小原 皆さん、「北朝鮮の非核化」とよく言うんですけれども。

―― そうですね。「北朝鮮が(核兵器を)なくすんだ」というイメージですが。

小原 まさにそういうことではあるんですけれども、北朝鮮からすると、要するに韓国にも核兵器はあるんじゃないか、と。

―― それは「米軍の」ということですね。

小原 ええ。あるいは、持ち込まれるんじゃないかという、こういった不信感がものすごく強いんですね。実際に2017年には、大変な、最大限の圧力というようなことで、原子力空母だとか、原子力潜水艦だとか、まさに核爆弾を搭載できるような戦略爆撃機だとかが、朝鮮半島周辺に大挙しました。こういった核による威嚇というものをもなくすべきじゃないかというのが、「非核化」という言葉には込められています。北朝鮮だけの非核化じゃなくて、朝鮮半島全部の非核化にすべきじゃないかということです。
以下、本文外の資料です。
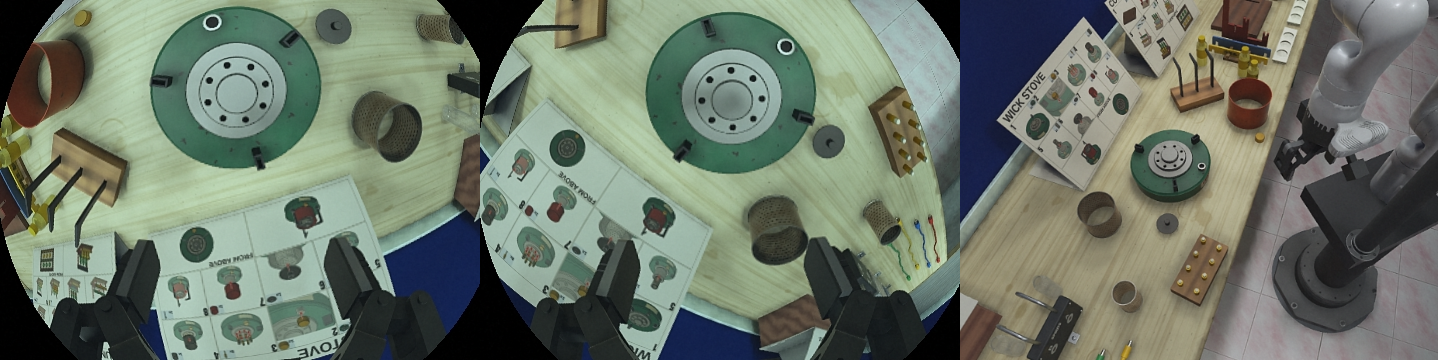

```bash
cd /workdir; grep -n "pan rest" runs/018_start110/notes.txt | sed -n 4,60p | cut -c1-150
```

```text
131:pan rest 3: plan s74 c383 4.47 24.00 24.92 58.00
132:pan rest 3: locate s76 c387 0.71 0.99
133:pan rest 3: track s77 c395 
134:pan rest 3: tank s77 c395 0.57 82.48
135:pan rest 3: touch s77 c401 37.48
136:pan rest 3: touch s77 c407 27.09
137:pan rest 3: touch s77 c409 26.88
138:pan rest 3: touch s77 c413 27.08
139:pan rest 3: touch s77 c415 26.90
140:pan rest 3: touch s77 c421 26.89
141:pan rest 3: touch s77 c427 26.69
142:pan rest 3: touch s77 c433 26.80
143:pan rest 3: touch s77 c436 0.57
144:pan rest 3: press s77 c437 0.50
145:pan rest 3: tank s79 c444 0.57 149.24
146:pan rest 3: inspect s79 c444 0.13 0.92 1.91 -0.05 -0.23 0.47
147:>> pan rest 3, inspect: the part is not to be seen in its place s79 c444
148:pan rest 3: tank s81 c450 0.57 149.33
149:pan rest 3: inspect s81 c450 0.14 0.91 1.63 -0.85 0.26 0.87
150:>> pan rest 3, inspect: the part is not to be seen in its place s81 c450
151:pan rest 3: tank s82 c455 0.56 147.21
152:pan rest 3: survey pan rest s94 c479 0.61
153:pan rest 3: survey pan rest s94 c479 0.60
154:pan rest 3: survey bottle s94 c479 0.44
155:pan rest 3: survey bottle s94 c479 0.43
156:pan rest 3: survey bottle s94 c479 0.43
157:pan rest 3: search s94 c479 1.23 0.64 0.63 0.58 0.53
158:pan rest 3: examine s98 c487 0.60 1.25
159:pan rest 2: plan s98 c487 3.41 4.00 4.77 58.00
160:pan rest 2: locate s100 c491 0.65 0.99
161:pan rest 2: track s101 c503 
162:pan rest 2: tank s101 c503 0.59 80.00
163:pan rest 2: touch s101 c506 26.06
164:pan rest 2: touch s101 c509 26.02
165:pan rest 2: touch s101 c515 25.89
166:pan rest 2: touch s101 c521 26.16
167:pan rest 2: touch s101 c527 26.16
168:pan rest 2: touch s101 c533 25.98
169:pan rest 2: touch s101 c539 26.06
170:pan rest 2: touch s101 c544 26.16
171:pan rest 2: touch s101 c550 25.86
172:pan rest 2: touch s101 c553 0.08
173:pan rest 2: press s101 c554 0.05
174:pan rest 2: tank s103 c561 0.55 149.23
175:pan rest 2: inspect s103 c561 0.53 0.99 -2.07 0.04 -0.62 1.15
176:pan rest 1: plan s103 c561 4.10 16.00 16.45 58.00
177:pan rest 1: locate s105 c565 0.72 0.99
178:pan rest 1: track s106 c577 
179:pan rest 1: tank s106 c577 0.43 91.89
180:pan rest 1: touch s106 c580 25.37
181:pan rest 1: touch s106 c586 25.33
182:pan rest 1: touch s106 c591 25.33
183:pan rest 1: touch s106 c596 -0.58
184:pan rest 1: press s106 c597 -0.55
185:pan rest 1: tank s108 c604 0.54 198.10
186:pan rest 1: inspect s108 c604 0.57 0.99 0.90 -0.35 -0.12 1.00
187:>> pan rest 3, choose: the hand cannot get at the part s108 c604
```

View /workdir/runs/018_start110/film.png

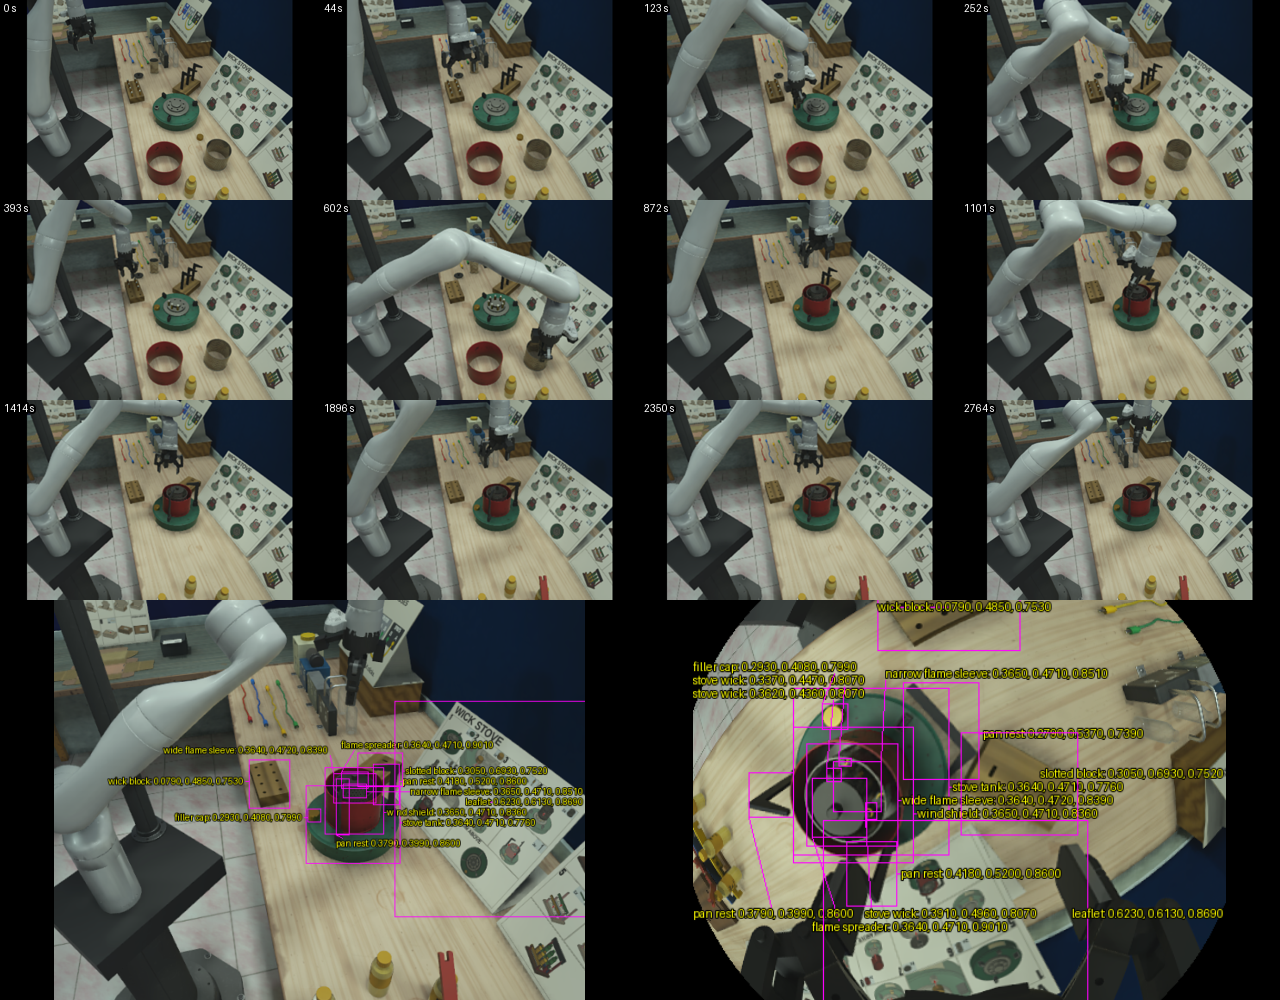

―― 北朝鮮も中国も、ある意味、イメージしているのはそのような非核化だということですね。

小原 そうですね。実際、「朝鮮半島の」という形容詞というか、限定句は、「北朝鮮」ではありません。実は2005年の6者会合の共同声明の中でもそういう言葉が使われてきているんですね。シンガポールで米朝首脳会談が行われた時も「朝鮮半島の」という表現が使われました。われわれは、ついつい「北朝鮮の非核化」をイメージしてしまいますが、実は「朝鮮半島の」というのが今のオフィシャルな言い方なわけです。

 その中で実は、1991年に当時のブッシュ政権(お父さんのブッシュ政権のこと)が、韓国にある在韓米軍が持っていた核兵器を撤去しているんですね。これは、朝鮮半島から核をなくすために、イニシアティブをアメリカが取って、北朝鮮に核を保有することをやめさせようとした試みでした。そういう意味で、アメリカからすれば「持っていませんよ」ということなのですが、北朝鮮からすれば、それはなかなか信用できないし、いつでも持ち込めるんじゃないか、ということですね。

 それから、アメリカは「戦略核」を世界中に撃ち込めますから、...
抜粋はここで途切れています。